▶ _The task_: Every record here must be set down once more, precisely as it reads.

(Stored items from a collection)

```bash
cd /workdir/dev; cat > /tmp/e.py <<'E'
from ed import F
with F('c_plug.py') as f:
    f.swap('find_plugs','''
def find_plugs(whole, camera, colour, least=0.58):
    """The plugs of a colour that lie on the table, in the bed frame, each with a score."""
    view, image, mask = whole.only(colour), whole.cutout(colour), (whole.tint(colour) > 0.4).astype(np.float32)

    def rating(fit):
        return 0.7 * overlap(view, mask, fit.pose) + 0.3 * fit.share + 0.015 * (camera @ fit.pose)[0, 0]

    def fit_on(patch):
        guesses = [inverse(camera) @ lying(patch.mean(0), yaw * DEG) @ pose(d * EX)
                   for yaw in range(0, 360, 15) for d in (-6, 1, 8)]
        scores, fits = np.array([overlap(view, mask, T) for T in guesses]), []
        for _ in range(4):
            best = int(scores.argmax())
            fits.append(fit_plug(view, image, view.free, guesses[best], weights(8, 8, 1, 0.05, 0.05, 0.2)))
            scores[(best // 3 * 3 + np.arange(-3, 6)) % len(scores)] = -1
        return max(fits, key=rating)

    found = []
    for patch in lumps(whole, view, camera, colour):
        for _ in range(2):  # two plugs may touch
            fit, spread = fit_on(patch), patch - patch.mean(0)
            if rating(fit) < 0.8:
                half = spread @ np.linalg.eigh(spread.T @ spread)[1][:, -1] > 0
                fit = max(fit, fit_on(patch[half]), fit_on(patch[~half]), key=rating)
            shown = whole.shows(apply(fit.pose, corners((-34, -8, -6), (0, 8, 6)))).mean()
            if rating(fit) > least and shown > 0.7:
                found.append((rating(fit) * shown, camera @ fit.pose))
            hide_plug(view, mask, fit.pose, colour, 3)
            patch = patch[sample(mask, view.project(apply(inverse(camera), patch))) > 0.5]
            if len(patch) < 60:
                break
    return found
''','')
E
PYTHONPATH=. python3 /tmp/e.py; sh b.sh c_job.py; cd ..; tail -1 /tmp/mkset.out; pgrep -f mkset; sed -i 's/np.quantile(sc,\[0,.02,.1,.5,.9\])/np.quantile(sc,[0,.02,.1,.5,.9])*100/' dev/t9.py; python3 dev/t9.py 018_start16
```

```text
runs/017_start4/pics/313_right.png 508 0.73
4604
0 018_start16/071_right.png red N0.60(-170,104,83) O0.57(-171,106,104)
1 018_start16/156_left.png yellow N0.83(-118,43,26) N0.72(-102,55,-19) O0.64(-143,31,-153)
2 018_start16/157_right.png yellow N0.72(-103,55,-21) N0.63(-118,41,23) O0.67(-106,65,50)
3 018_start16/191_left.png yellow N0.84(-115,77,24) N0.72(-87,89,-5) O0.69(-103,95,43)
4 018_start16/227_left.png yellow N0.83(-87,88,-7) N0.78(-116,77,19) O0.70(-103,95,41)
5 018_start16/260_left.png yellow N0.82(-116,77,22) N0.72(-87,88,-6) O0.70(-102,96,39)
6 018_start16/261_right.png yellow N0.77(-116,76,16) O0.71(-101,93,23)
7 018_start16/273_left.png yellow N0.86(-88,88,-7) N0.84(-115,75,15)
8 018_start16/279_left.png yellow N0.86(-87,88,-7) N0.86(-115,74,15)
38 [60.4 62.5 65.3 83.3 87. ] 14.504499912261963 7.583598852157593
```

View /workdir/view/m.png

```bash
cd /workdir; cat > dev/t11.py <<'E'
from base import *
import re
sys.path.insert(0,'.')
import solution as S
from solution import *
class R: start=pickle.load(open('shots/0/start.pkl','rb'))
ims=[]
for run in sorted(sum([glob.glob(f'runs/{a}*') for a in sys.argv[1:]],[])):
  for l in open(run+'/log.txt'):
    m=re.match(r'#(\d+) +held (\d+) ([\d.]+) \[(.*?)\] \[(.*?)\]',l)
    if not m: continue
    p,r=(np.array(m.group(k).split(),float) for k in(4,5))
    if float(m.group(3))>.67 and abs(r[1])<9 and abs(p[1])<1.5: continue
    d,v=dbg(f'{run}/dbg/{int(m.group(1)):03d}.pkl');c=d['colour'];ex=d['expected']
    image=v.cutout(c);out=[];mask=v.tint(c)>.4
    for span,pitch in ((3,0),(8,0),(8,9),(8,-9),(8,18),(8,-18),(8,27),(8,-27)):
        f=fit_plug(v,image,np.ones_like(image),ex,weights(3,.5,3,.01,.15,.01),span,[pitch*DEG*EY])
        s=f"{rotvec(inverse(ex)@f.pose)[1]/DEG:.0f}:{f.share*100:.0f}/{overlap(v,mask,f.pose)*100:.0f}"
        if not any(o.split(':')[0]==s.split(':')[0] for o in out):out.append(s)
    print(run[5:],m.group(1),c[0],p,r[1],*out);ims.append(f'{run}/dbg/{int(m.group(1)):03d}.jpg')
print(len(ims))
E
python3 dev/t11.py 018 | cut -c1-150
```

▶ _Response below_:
```bash
cd /workdir/dev; cat > /tmp/e.py <<'E'
from ed import F
with F('c_plug.py') as f:
    f.swap('find_plugs','''
def find_plugs(whole, camera, colour, least=0.58):
    """The plugs of a colour that lie on the table, in the bed frame, each with a score."""
    view, image, mask = whole.only(colour), whole.cutout(colour), (whole.tint(colour) > 0.4).astype(np.float32)

    def rating(fit):
        return 0.7 * overlap(view, mask, fit.pose) + 0.3 * fit.share + 0.015 * (camera @ fit.pose)[0, 0]

    def fit_on(patch):
        guesses = [inverse(camera) @ lying(patch.mean(0), yaw * DEG) @ pose(d * EX)
                   for yaw in range(0, 360, 15) for d in (-6, 1, 8)]
        scores, fits = np.array([overlap(view, mask, T) for T in guesses]), []
        for _ in range(4):
            best = int(scores.argmax())
            fits.append(fit_plug(view, image, view.free, guesses[best], weights(8, 8, 1, 0.05, 0.05, 0.2)))
            scores[(best // 3 * 3 + np.arange(-3, 6)) % len(scores)] = -1
        return max(fits, key=rating)

    found = []
    for patch in lumps(whole, view, camera, colour):
        for _ in range(2):  # two plugs may touch
            fit, spread = fit_on(patch), patch - patch.mean(0)
            if rating(fit) < 0.8:
                half = spread @ np.linalg.eigh(spread.T @ spread)[1][:, -1] > 0
                fit = max(fit, fit_on(patch[half]), fit_on(patch[~half]), key=rating)
            shown = whole.shows(apply(fit.pose, corners((-34, -8, -6), (0, 8, 6)))).mean()
            if rating(fit) > least and shown > 0.7:
                found.append((rating(fit) * shown, camera @ fit.pose))
            hide_plug(view, mask, fit.pose, colour, 3)
            patch = patch[sample(mask, view.project(apply(inverse(camera), patch))) > 0.5]
            if len(patch) < 60:
                break
    return found
''','')
E
PYTHONPATH=. python3 /tmp/e.py; sh b.sh c_job.py; cd ..; tail -1 /tmp/mkset.out; pgrep -f mkset; sed -i 's/np.quantile(sc,\[0,.02,.1,.5,.9\])/np.quantile(sc,[0,.02,.1,.5,.9])*100/' dev/t9.py; python3 dev/t9.py 018_start16
```

```text
runs/017_start4/pics/313_right.png 508 0.73
4604
0 018_start16/071_right.png red N0.60(-170,104,83) O0.57(-171,106,104)
1 018_start16/156_left.png yellow N0.83(-118,43,26) N0.72(-102,55,-19) O0.64(-143,31,-153)
2 018_start16/157_right.png yellow N0.72(-103,55,-21) N0.63(-118,41,23) O0.67(-106,65,50)
3 018_start16/191_left.png yellow N0.84(-115,77,24) N0.72(-87,89,-5) O0.69(-103,95,43)
4 018_start16/227_left.png yellow N0.83(-87,88,-7) N0.78(-116,77,19) O0.70(-103,95,41)
5 018_start16/260_left.png yellow N0.82(-116,77,22) N0.72(-87,88,-6) O0.70(-102,96,39)
6 018_start16/261_right.png yellow N0.77(-116,76,16) O0.71(-101,93,23)
7 018_start16/273_left.png yellow N0.86(-88,88,-7) N0.84(-115,75,15)
8 018_start16/279_left.png yellow N0.86(-87,88,-7) N0.86(-115,74,15)
38 [60.4 62.5 65.3 83.3 87. ] 14.504499912261963 7.583598852157593
```

View /workdir/view/m.png

```bash
cd /workdir; cat > dev/t11.py <<'E'
from base import *
import re
sys.path.insert(0,'.')
import solution as S
from solution import *
class R: start=pickle.load(open('shots/0/start.pkl','rb'))
ims=[]
for run in sorted(sum([glob.glob(f'runs/{a}*') for a in sys.argv[1:]],[])):
  for l in open(run+'/log.txt'):
    m=re.match(r'#(\d+) +held (\d+) ([\d.]+) \[(.*?)\] \[(.*?)\]',l)
    if not m: continue
    p,r=(np.array(m.group(k).split(),float) for k in(4,5))
    if float(m.group(3))>.67 and abs(r[1])<9 and abs(p[1])<1.5: continue
    d,v=dbg(f'{run}/dbg/{int(m.group(1)):03d}.pkl');c=d['colour'];ex=d['expected']
    image=v.cutout(c);out=[];mask=v.tint(c)>.4
    for span,pitch in ((3,0),(8,0),(8,9),(8,-9),(8,18),(8,-18),(8,27),(8,-27)):
        f=fit_plug(v,image,np.ones_like(image),ex,weights(3,.5,3,.01,.15,.01),span,[pitch*DEG*EY])
        s=f"{rotvec(inverse(ex)@f.pose)[1]/DEG:.0f}:{f.share*100:.0f}/{overlap(v,mask,f.pose)*100:.0f}"
        if not any(o.split(':')[0]==s.split(':')[0] for o in out):out.append(s)
    print(run[5:],m.group(1),c[0],p,r[1],*out);ims.append(f'{run}/dbg/{int(m.group(1)):03d}.jpg')
print(len(ims))
E
python3 dev/t11.py 018 | cut -c1-150
```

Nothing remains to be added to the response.